Thanks to Horrible History, this was apparently a real thing:

There’s a whole collection of medieval cat-rocket images here from a year ago:

waiting for someone to compile them into an animated GIF.

I’ve never understood what was so terrifying about the flying monkeys of “The Wizard of Oz”. Flying cats on the other hand are the stuff of real nightmares.

Add opposable thumbs to that package and the zombie apocalypse begins to look pretty tame. Introduce thumbed, flying cats on fire and suddenly the inner circles of the inferno don’t hold much terror anymore.

And that’s why the Church opposes genetic engineering.

And let’s not forget the CIA’s Acoustic Kitty.

I think crusaders were accused of using the burning cat stuff as well, and maybe the vikings.

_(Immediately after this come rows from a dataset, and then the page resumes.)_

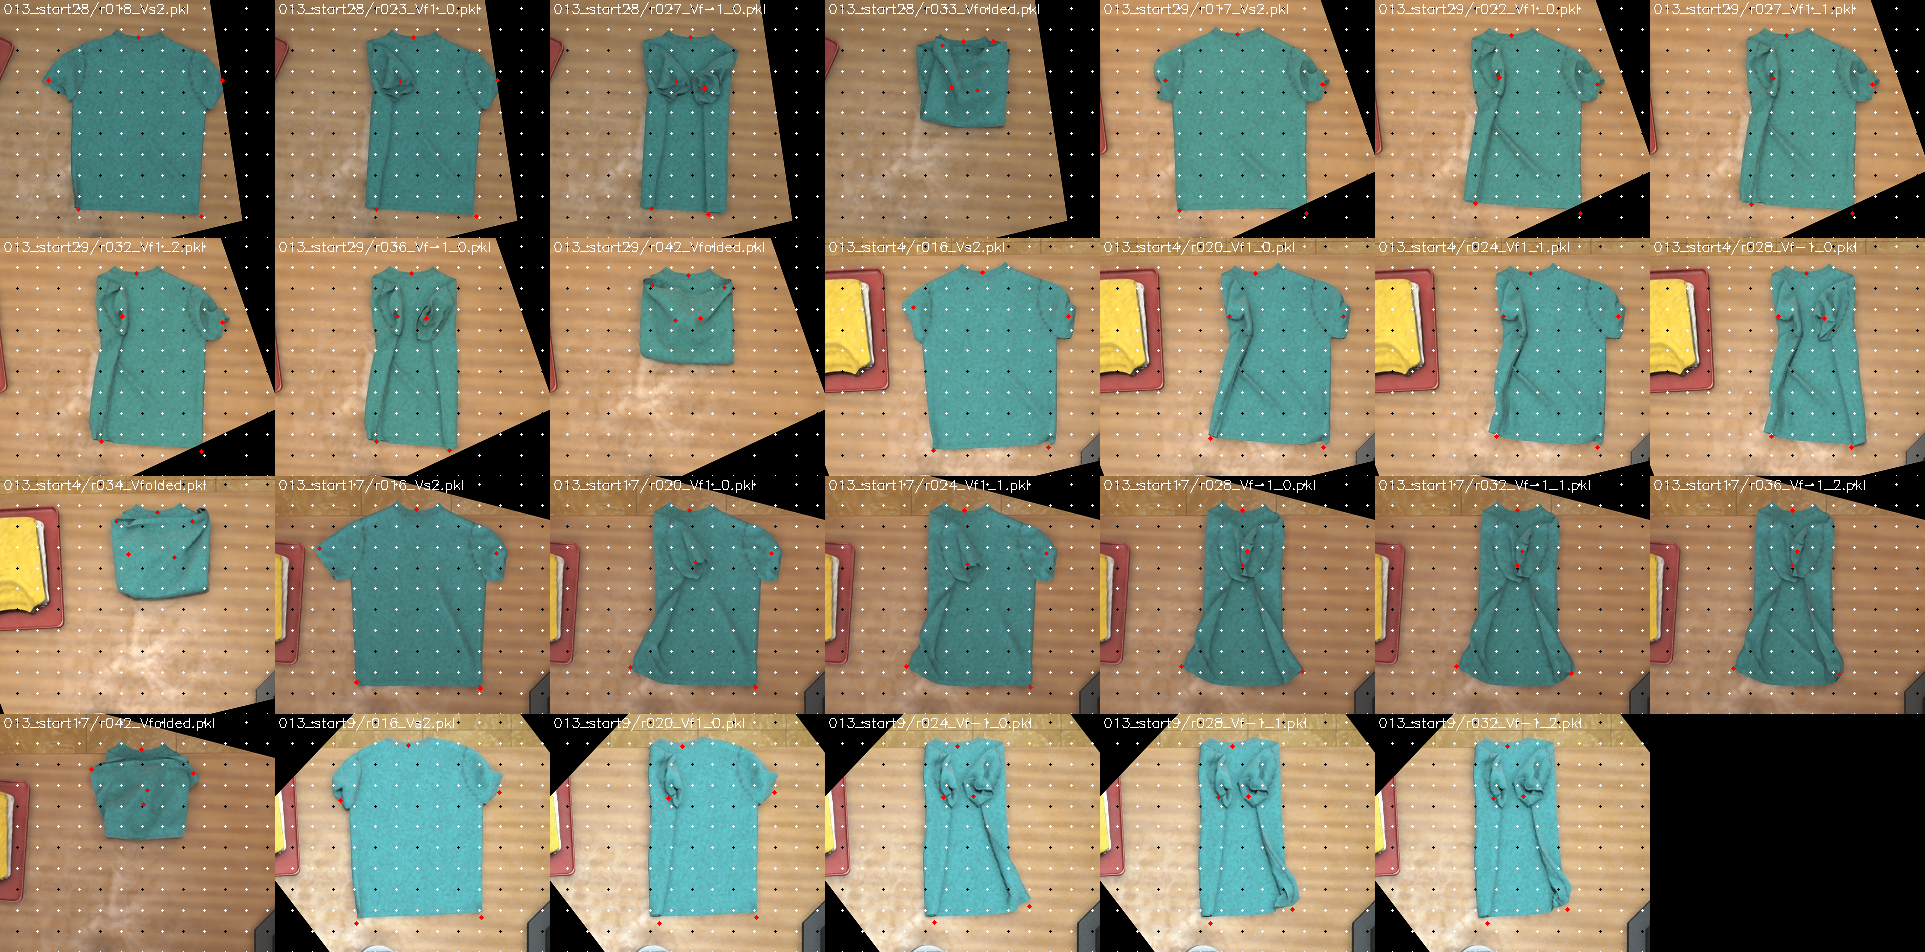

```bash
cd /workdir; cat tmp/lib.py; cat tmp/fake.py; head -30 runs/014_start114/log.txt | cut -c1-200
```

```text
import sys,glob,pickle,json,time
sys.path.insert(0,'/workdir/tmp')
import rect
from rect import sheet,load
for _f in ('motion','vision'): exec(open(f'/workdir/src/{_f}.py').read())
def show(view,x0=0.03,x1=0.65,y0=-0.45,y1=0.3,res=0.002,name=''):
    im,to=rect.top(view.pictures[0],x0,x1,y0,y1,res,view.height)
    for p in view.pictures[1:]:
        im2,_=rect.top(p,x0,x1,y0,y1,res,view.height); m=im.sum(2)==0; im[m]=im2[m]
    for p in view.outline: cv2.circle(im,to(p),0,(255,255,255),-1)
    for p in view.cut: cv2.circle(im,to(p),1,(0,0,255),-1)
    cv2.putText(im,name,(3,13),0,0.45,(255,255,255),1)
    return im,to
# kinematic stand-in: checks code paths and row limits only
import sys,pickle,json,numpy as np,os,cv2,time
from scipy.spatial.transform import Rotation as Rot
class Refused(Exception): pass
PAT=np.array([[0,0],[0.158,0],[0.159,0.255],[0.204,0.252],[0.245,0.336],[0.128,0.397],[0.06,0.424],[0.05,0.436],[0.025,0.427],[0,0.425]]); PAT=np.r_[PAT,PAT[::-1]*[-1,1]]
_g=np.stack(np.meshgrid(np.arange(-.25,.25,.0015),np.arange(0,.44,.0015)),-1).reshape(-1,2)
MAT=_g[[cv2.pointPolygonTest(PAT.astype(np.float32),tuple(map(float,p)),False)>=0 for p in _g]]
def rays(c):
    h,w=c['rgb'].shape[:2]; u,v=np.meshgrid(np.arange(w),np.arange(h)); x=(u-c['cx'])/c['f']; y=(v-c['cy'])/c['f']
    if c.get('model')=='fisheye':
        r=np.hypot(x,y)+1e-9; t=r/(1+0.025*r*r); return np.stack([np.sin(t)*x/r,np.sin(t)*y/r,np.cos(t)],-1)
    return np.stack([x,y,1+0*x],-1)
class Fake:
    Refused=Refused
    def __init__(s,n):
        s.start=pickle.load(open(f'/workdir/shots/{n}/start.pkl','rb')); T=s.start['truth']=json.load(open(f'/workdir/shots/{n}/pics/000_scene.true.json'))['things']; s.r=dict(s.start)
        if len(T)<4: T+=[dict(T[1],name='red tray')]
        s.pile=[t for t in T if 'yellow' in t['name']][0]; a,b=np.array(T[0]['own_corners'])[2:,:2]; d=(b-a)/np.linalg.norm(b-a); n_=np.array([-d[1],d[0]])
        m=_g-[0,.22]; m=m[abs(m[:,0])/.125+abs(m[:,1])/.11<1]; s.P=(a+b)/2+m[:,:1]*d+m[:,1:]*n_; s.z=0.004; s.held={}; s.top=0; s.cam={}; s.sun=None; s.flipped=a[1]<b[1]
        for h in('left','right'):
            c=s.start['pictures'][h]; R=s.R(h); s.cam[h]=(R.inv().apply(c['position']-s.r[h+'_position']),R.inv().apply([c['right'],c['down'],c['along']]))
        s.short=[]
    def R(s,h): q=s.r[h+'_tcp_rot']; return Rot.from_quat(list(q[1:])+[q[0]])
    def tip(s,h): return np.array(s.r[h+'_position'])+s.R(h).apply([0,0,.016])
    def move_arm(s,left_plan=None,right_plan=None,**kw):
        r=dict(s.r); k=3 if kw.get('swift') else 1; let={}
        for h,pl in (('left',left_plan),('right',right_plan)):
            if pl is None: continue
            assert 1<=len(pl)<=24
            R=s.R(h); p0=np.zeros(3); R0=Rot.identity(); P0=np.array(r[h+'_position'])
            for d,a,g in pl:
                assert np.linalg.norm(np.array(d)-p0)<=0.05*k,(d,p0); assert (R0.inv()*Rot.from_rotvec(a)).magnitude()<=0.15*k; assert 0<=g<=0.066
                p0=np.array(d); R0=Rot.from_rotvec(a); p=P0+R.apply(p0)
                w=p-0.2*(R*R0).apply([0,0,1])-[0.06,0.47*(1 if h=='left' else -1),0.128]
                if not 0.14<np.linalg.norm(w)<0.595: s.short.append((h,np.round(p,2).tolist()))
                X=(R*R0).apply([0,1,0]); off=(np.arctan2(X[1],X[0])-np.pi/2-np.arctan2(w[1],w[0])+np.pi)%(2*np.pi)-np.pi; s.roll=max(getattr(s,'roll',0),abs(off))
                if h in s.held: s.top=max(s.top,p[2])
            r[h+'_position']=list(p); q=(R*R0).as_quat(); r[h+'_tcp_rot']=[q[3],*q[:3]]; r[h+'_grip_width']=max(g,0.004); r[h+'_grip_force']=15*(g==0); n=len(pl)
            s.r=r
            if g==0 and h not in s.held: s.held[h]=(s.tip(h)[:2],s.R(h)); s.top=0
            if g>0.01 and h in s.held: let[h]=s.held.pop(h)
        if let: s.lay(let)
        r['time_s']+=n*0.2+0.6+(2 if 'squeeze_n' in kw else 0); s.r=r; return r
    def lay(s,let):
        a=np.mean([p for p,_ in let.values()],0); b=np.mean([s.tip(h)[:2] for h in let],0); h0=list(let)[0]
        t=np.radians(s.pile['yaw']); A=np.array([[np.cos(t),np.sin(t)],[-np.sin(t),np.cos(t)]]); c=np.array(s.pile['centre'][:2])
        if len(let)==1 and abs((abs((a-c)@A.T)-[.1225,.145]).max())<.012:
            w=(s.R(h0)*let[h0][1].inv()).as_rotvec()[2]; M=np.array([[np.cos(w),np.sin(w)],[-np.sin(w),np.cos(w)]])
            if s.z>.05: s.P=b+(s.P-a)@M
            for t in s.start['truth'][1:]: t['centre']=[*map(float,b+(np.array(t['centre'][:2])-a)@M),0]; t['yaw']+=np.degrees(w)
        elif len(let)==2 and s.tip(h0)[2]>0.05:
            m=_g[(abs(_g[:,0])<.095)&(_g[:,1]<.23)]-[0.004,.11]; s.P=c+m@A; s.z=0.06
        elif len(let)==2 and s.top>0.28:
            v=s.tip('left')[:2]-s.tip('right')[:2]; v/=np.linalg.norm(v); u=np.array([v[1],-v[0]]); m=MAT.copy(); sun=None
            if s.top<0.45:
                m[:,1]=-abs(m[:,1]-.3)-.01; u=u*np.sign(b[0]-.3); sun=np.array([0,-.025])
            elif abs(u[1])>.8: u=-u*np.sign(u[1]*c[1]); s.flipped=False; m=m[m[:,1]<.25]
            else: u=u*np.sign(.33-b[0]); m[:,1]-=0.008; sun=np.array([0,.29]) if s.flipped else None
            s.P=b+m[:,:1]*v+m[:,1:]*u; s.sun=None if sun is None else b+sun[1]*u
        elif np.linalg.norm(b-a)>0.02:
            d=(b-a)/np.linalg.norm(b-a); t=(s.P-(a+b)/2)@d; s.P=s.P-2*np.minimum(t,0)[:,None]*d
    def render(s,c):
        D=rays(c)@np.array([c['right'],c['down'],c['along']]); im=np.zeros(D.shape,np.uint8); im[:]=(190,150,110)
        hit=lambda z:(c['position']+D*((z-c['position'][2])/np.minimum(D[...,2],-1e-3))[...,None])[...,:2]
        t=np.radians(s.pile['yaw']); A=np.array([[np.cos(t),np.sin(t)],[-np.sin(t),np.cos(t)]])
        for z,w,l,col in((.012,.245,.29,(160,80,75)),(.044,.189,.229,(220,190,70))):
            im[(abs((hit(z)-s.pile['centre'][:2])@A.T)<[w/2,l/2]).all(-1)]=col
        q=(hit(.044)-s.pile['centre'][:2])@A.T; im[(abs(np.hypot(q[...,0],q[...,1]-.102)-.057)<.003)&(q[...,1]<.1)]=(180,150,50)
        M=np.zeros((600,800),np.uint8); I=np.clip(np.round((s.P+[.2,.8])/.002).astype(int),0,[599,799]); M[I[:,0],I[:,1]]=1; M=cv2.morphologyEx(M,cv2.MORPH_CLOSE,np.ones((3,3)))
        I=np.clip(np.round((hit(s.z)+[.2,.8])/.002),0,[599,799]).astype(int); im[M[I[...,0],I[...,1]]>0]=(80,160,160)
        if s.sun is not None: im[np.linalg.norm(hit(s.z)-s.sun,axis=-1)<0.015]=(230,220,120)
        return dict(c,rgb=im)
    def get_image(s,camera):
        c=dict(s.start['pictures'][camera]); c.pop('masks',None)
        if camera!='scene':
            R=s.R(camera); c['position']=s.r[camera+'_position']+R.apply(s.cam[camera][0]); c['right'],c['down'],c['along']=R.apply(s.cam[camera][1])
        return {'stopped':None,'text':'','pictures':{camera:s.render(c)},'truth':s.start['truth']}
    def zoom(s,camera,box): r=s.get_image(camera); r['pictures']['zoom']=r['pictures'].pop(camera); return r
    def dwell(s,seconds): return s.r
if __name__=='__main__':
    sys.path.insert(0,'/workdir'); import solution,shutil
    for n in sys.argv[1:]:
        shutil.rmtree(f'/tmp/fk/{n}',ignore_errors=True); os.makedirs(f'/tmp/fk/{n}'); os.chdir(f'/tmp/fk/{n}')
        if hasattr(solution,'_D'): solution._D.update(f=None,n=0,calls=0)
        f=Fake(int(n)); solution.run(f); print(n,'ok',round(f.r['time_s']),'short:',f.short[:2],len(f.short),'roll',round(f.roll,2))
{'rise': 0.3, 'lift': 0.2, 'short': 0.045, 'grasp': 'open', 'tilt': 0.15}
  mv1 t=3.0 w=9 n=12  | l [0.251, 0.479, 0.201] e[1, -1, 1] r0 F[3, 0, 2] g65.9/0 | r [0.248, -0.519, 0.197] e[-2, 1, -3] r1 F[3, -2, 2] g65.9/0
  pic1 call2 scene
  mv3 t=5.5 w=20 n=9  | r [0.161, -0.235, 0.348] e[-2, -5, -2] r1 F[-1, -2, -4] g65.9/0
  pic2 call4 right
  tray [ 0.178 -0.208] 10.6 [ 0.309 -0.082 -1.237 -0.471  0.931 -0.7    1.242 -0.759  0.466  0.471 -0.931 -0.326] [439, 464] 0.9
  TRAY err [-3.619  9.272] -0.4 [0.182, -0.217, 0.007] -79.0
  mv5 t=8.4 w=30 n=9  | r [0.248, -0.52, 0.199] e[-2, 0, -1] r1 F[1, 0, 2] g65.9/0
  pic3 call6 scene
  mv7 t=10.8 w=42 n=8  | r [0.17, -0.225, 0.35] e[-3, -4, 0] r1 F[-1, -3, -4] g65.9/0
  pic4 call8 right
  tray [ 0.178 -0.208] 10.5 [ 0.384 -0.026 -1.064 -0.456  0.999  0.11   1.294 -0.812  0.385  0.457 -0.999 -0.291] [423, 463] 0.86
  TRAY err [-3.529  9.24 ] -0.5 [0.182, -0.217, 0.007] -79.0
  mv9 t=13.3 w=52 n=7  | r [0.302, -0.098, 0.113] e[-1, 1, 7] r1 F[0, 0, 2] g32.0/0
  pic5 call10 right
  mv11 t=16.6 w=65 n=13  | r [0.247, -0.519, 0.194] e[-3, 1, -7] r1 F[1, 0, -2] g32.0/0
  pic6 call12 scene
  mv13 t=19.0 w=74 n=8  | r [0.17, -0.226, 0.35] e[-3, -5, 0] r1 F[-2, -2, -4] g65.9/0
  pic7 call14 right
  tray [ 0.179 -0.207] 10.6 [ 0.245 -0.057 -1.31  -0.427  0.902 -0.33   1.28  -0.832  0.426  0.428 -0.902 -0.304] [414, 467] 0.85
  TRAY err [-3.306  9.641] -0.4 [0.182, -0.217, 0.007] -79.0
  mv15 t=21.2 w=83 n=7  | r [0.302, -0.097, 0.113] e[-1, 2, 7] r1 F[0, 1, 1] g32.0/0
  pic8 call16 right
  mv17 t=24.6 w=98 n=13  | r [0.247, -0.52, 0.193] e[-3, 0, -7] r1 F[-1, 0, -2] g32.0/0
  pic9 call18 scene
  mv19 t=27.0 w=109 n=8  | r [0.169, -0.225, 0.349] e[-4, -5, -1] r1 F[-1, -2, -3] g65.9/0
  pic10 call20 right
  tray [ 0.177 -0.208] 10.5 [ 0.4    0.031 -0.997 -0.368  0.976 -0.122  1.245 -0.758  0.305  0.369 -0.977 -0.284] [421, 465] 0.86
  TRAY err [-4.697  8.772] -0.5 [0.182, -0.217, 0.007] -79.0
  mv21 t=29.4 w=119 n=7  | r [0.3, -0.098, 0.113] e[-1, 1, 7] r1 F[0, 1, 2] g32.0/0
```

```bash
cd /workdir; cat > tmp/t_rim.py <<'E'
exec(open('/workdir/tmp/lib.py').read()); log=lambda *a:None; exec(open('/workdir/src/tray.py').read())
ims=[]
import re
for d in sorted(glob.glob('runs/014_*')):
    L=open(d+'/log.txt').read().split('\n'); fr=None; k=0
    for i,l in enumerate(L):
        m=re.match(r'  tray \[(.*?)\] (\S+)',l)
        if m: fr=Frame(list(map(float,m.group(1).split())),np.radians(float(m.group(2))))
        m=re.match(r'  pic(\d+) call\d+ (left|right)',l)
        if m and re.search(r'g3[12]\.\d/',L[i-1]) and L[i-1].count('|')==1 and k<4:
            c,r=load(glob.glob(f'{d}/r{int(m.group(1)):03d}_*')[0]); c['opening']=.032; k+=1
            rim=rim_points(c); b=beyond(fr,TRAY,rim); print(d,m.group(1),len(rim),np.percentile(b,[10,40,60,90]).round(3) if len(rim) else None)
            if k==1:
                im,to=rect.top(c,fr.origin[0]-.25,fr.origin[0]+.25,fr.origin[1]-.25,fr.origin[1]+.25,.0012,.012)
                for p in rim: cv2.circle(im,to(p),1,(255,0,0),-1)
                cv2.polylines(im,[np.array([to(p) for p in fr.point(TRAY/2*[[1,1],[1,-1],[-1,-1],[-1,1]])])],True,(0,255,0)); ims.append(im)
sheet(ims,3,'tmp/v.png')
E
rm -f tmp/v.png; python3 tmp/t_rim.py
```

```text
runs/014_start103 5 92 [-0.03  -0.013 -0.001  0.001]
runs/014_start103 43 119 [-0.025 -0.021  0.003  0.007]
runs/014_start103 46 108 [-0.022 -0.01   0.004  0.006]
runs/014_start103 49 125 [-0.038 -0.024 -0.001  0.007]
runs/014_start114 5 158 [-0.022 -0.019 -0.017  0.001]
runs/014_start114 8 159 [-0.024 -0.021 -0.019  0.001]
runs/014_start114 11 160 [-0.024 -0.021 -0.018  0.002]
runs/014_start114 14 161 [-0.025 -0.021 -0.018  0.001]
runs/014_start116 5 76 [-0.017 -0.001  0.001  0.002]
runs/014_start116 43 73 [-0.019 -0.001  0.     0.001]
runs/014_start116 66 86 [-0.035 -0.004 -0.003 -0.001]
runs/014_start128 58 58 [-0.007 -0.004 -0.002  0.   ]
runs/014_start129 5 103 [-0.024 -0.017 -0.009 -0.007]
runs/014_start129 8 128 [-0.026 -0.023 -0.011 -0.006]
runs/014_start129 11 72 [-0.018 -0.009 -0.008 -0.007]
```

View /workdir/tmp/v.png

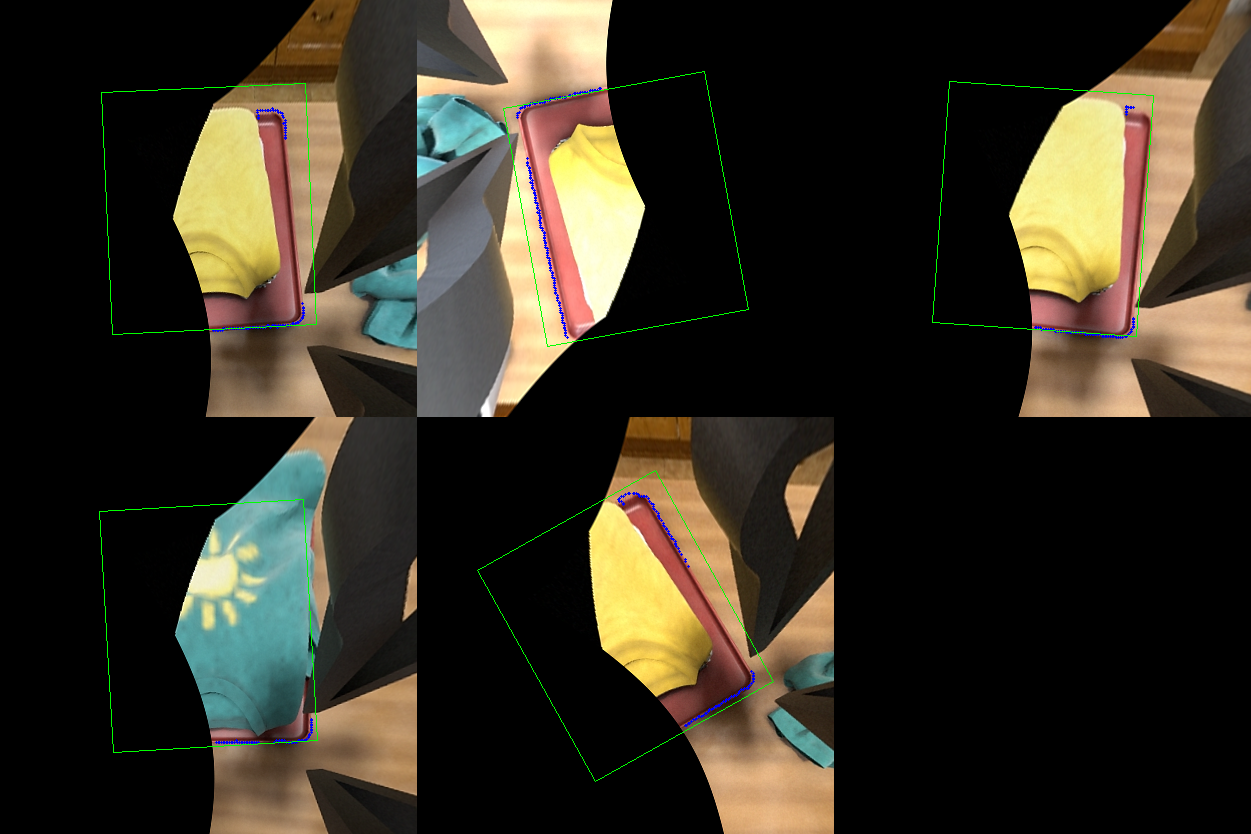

So this is unsourced and from an anonymous account but I can tell you that I knew a man some years ago. A real hard ticket, old school Cold War dude. We were talking about how to burn crops -don’t ask- and he looked at me and laughed. He takes a drink and leans in conspiratorially “what you need is stray cats (he had a number of strategies that revolved around stray cats) you tape (he liked storm tape a lot the fibrous kind you use to cover windows) tar soaked torches to their tails and bring them to a road that travels through the target fields. (He had a system involving sleeping bags and welding gloves for transporting stray cats worked out but I won’t horrify you with it.) you light the torches and t
Let the cats go. OFF they run! Very fast! - he becomes quite animated here- the cat runs it’s scared of the fire. It gets tired and stops running. The torch starts a fire! The cat become scared and runs again. It becomes tired stops BOOM! New fire and so on. You do this with many cats and you have lovely fire.”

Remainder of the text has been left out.